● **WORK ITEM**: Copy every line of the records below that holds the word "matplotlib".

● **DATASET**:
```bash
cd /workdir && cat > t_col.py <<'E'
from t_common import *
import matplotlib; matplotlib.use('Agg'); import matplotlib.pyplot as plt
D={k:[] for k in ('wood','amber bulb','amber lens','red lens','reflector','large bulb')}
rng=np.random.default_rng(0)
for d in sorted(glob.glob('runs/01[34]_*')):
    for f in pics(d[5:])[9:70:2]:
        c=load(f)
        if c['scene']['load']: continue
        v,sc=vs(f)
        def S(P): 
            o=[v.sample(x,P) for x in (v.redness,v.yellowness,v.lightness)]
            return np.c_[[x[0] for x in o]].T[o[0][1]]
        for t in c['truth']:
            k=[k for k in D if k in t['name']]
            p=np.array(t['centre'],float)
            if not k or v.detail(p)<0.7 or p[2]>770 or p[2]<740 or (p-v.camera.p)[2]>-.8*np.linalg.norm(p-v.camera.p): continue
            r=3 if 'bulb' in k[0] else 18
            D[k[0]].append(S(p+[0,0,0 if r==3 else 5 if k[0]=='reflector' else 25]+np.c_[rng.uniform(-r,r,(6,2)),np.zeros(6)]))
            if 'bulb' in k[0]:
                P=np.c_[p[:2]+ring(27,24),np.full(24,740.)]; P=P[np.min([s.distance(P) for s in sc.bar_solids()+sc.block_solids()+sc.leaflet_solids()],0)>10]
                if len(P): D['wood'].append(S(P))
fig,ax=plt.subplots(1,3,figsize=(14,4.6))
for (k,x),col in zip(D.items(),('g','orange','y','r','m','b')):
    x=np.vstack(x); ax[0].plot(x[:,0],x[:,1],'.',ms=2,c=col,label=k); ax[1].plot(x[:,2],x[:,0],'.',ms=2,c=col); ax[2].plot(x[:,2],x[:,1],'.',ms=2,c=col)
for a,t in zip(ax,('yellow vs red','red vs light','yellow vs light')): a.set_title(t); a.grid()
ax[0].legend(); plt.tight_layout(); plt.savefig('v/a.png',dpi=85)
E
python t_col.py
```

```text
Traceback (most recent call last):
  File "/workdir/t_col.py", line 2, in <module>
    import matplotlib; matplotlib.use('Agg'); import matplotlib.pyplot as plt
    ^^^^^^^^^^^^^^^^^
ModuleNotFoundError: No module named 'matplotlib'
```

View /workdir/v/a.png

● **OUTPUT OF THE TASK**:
import matplotlib; matplotlib.use('Agg'); import matplotlib.pyplot as plt
    import matplotlib; matplotlib.use('Agg'); import matplotlib.pyplot as plt
ModuleNotFoundError: No module named 'matplotlib'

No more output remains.